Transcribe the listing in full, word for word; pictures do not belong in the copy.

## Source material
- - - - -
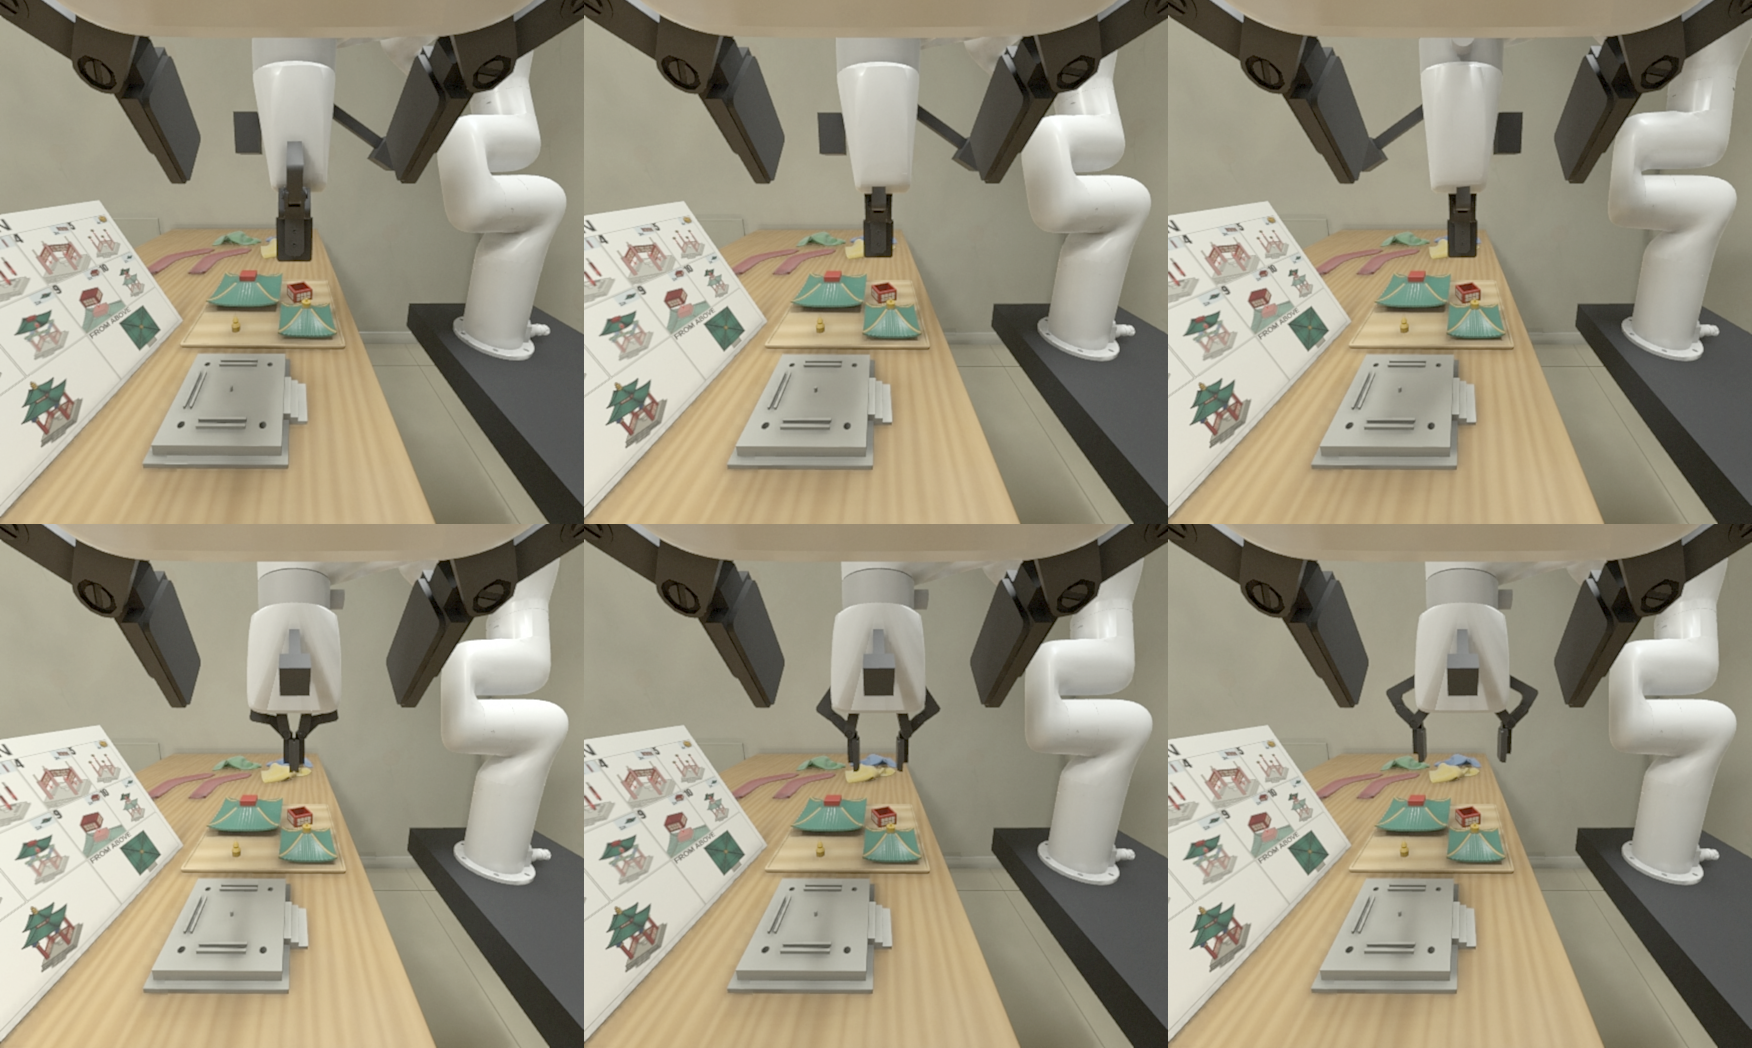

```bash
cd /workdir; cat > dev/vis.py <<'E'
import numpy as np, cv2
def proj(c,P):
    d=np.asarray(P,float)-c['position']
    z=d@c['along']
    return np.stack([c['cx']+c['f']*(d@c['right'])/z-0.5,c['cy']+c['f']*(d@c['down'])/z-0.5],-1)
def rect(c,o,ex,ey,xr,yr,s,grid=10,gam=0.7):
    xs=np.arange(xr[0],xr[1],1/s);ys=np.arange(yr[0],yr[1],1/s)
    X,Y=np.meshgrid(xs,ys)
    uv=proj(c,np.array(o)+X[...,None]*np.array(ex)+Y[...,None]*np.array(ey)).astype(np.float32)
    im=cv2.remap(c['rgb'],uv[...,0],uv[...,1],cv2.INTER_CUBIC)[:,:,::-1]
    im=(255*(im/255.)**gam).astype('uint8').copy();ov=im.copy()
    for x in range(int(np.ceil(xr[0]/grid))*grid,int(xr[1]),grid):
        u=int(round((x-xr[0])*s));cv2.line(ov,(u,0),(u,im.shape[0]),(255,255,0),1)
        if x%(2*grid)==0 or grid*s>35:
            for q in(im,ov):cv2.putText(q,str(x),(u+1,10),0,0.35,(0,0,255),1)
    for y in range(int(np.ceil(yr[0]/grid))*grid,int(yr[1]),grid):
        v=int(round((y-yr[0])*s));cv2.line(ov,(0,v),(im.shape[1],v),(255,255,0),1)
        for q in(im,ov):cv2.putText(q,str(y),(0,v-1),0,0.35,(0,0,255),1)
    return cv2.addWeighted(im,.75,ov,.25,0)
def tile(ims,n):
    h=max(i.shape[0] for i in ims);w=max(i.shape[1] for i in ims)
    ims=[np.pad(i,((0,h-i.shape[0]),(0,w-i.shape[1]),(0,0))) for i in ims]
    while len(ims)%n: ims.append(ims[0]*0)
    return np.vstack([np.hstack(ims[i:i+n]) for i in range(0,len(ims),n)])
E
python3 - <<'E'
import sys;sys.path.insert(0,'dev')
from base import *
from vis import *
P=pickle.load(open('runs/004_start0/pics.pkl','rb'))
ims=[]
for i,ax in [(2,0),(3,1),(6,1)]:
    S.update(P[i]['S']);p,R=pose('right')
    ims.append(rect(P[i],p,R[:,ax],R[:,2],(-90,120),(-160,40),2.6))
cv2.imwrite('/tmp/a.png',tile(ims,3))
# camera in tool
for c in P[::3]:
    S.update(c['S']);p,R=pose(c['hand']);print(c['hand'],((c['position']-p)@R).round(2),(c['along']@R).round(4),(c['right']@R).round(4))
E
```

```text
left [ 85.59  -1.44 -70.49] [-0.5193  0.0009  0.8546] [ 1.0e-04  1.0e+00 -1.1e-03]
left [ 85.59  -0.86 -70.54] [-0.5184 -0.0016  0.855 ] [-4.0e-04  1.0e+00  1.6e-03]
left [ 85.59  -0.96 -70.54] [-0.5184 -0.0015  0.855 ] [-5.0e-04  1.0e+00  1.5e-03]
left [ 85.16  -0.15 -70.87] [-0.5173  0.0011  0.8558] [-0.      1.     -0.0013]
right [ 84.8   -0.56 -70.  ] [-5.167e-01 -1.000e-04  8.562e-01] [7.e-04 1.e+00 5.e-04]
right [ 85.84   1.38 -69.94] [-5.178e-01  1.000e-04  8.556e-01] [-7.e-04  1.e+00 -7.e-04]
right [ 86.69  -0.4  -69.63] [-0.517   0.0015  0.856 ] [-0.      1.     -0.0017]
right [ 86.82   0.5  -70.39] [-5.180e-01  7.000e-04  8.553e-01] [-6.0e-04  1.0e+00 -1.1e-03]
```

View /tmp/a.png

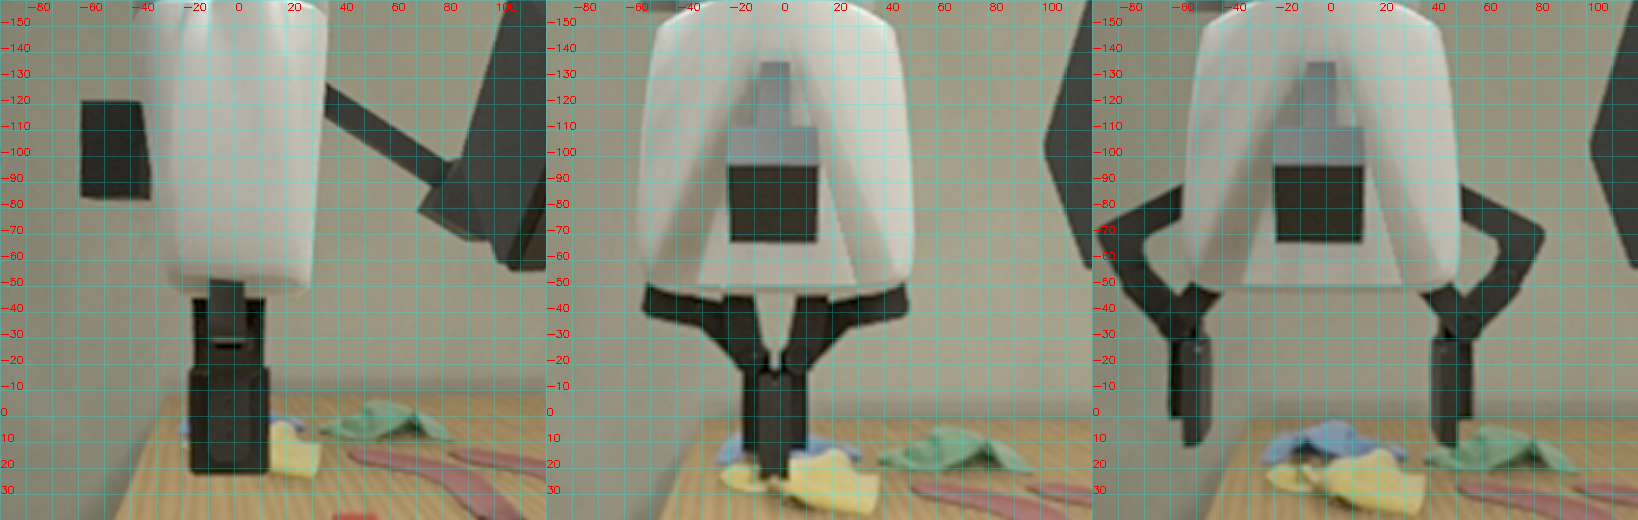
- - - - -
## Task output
```bash
cd /workdir; cat > dev/vis.py <<'E'
import numpy as np, cv2
def proj(c,P):
    d=np.asarray(P,float)-c['position']
    z=d@c['along']
    return np.stack([c['cx']+c['f']*(d@c['right'])/z-0.5,c['cy']+c['f']*(d@c['down'])/z-0.5],-1)
def rect(c,o,ex,ey,xr,yr,s,grid=10,gam=0.7):
    xs=np.arange(xr[0],xr[1],1/s);ys=np.arange(yr[0],yr[1],1/s)
    X,Y=np.meshgrid(xs,ys)
    uv=proj(c,np.array(o)+X[...,None]*np.array(ex)+Y[...,None]*np.array(ey)).astype(np.float32)
    im=cv2.remap(c['rgb'],uv[...,0],uv[...,1],cv2.INTER_CUBIC)[:,:,::-1]
    im=(255*(im/255.)**gam).astype('uint8').copy();ov=im.copy()
    for x in range(int(np.ceil(xr[0]/grid))*grid,int(xr[1]),grid):
        u=int(round((x-xr[0])*s));cv2.line(ov,(u,0),(u,im.shape[0]),(255,255,0),1)
        if x%(2*grid)==0 or grid*s>35:
            for q in(im,ov):cv2.putText(q,str(x),(u+1,10),0,0.35,(0,0,255),1)
    for y in range(int(np.ceil(yr[0]/grid))*grid,int(yr[1]),grid):
        v=int(round((y-yr[0])*s));cv2.line(ov,(0,v),(im.shape[1],v),(255,255,0),1)
        for q in(im,ov):cv2.putText(q,str(y),(0,v-1),0,0.35,(0,0,255),1)
    return cv2.addWeighted(im,.75,ov,.25,0)
def tile(ims,n):
    h=max(i.shape[0] for i in ims);w=max(i.shape[1] for i in ims)
    ims=[np.pad(i,((0,h-i.shape[0]),(0,w-i.shape[1]),(0,0))) for i in ims]
    while len(ims)%n: ims.append(ims[0]*0)
    return np.vstack([np.hstack(ims[i:i+n]) for i in range(0,len(ims),n)])
E
python3 - <<'E'
import sys;sys.path.insert(0,'dev')
from base import *
from vis import *
P=pickle.load(open('runs/004_start0/pics.pkl','rb'))
ims=[]
for i,ax in [(2,0),(3,1),(6,1)]:
    S.update(P[i]['S']);p,R=pose('right')
    ims.append(rect(P[i],p,R[:,ax],R[:,2],(-90,120),(-160,40),2.6))
cv2.imwrite('/tmp/a.png',tile(ims,3))
# camera in tool
for c in P[::3]:
    S.update(c['S']);p,R=pose(c['hand']);print(c['hand'],((c['position']-p)@R).round(2),(c['along']@R).round(4),(c['right']@R).round(4))
E
```

```text
left [ 85.59  -1.44 -70.49] [-0.5193  0.0009  0.8546] [ 1.0e-04  1.0e+00 -1.1e-03]
left [ 85.59  -0.86 -70.54] [-0.5184 -0.0016  0.855 ] [-4.0e-04  1.0e+00  1.6e-03]
left [ 85.59  -0.96 -70.54] [-0.5184 -0.0015  0.855 ] [-5.0e-04  1.0e+00  1.5e-03]
left [ 85.16  -0.15 -70.87] [-0.5173  0.0011  0.8558] [-0.      1.     -0.0013]
right [ 84.8   -0.56 -70.  ] [-5.167e-01 -1.000e-04  8.562e-01] [7.e-04 1.e+00 5.e-04]
right [ 85.84   1.38 -69.94] [-5.178e-01  1.000e-04  8.556e-01] [-7.e-04  1.e+00 -7.e-04]
right [ 86.69  -0.4  -69.63] [-0.517   0.0015  0.856 ] [-0.      1.     -0.0017]
right [ 86.82   0.5  -70.39] [-5.180e-01  7.000e-04  8.553e-01] [-6.0e-04  1.0e+00 -1.1e-03]
```

View /tmp/a.png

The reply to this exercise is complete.